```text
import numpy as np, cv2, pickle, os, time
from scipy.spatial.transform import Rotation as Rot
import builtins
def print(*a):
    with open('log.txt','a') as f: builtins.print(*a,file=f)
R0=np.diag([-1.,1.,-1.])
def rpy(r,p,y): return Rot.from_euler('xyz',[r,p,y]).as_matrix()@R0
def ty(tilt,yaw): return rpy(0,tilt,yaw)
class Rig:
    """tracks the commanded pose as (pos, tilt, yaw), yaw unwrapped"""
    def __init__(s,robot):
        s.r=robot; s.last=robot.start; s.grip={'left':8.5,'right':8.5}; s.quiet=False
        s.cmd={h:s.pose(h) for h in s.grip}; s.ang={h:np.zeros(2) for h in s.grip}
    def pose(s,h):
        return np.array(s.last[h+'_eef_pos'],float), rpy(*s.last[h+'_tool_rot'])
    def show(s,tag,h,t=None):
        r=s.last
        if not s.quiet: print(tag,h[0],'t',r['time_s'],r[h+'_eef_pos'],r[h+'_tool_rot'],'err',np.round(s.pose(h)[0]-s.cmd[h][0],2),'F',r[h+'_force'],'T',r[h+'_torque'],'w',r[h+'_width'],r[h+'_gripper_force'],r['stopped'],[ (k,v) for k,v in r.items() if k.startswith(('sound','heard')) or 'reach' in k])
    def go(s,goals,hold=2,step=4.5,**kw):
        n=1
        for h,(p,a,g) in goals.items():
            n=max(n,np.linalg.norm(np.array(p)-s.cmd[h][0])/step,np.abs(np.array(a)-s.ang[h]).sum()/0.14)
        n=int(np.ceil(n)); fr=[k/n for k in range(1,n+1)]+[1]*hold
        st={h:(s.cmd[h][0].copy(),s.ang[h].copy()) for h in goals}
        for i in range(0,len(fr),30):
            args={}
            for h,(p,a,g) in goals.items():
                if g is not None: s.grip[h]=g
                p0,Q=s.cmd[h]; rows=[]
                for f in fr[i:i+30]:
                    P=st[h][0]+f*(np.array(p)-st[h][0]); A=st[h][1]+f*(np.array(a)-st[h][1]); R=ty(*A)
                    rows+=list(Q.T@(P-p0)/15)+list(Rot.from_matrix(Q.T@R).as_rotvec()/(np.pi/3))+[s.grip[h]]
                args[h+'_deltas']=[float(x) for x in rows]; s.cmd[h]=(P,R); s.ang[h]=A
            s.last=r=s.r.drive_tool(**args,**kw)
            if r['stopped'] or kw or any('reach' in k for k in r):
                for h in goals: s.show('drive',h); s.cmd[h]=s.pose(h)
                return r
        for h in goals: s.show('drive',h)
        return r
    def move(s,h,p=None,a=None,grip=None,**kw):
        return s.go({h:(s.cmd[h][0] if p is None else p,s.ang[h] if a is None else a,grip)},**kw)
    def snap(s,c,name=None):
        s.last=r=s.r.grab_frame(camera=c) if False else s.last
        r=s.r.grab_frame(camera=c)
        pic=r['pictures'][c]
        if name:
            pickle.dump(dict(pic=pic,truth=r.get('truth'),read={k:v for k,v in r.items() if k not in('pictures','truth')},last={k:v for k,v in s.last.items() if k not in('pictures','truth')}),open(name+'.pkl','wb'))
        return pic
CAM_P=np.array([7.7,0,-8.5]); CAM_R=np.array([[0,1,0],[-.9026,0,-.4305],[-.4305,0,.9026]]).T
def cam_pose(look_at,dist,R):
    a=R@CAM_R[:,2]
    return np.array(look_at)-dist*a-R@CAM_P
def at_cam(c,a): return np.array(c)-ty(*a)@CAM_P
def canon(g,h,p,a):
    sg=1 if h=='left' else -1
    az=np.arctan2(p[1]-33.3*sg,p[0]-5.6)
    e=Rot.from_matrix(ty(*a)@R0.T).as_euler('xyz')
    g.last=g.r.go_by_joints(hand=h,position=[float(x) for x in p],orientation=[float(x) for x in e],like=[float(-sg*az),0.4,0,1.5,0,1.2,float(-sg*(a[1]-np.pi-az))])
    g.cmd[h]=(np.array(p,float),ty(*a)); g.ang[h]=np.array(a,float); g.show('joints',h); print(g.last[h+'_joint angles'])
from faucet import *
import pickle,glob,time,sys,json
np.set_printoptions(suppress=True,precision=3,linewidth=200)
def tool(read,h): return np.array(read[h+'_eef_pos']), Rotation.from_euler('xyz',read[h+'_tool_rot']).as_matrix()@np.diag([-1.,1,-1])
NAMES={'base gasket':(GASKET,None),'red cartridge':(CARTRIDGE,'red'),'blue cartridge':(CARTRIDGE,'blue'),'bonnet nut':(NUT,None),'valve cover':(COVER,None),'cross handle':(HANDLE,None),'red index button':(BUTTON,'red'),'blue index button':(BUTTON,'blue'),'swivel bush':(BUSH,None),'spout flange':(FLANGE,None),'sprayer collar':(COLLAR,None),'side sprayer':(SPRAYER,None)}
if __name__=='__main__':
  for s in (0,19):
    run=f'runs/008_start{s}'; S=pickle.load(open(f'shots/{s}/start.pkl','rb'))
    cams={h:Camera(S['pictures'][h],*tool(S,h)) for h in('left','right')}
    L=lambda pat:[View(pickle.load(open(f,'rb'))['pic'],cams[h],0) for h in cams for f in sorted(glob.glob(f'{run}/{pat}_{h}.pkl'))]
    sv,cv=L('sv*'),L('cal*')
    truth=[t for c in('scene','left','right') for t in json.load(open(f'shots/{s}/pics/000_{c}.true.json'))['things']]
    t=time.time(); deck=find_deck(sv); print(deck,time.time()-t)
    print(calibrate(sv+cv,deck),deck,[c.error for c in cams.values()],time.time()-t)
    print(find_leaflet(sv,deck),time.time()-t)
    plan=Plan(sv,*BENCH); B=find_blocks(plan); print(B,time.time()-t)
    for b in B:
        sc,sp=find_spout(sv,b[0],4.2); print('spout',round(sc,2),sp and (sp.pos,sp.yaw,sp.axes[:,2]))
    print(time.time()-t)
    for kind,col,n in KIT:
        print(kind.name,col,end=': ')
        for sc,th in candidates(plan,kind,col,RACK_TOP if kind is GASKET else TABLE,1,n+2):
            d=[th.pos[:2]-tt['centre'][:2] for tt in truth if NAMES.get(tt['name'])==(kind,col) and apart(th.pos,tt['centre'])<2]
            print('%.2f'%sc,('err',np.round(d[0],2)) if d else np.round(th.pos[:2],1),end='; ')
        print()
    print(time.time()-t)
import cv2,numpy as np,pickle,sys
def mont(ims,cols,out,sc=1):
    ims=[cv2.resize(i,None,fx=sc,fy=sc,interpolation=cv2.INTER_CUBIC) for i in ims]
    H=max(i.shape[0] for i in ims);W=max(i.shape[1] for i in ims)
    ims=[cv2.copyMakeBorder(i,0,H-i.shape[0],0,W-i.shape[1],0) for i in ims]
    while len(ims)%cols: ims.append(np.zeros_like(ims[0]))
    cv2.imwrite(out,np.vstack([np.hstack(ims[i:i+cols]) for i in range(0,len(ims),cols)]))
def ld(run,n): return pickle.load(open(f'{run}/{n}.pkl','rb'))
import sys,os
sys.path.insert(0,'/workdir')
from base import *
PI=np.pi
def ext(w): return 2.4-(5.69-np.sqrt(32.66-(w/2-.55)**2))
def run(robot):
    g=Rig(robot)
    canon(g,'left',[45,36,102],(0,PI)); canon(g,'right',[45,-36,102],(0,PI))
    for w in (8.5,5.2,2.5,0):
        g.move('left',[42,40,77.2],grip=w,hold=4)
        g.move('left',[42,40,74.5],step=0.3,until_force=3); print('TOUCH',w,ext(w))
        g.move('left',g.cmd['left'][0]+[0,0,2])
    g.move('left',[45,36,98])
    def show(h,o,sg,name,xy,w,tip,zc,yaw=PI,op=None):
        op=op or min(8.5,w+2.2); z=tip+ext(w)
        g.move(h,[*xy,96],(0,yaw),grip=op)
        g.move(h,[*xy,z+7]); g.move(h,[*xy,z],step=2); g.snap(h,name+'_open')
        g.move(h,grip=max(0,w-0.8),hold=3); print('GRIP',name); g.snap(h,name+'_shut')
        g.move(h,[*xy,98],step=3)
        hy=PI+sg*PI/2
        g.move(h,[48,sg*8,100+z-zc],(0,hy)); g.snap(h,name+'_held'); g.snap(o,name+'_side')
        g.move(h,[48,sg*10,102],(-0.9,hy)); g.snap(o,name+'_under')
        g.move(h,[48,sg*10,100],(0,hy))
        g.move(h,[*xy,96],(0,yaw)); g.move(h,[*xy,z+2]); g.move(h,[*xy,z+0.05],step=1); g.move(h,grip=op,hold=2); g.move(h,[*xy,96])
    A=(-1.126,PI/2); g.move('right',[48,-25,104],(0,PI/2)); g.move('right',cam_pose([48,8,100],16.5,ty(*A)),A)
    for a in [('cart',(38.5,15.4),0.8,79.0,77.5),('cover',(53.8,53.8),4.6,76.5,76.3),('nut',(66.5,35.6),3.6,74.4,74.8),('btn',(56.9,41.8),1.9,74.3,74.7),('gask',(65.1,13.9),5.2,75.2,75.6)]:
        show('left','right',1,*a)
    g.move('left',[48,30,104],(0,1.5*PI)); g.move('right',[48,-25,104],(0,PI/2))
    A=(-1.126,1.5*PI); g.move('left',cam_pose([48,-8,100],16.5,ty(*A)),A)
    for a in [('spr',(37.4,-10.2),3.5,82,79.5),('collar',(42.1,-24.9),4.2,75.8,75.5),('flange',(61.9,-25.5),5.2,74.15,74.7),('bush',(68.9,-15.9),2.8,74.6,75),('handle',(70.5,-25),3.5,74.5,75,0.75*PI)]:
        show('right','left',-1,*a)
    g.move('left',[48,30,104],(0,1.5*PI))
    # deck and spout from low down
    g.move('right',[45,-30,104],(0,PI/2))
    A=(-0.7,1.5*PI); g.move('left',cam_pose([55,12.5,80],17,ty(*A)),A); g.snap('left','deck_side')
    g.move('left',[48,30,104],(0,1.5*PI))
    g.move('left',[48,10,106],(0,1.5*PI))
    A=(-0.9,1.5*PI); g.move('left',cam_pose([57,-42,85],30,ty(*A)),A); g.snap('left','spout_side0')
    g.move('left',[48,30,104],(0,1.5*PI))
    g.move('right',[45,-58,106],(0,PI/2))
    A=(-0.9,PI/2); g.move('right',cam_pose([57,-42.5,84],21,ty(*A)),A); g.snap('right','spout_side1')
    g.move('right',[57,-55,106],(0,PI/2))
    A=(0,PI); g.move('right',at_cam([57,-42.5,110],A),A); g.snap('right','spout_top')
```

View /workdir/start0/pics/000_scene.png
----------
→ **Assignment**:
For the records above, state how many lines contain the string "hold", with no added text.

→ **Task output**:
5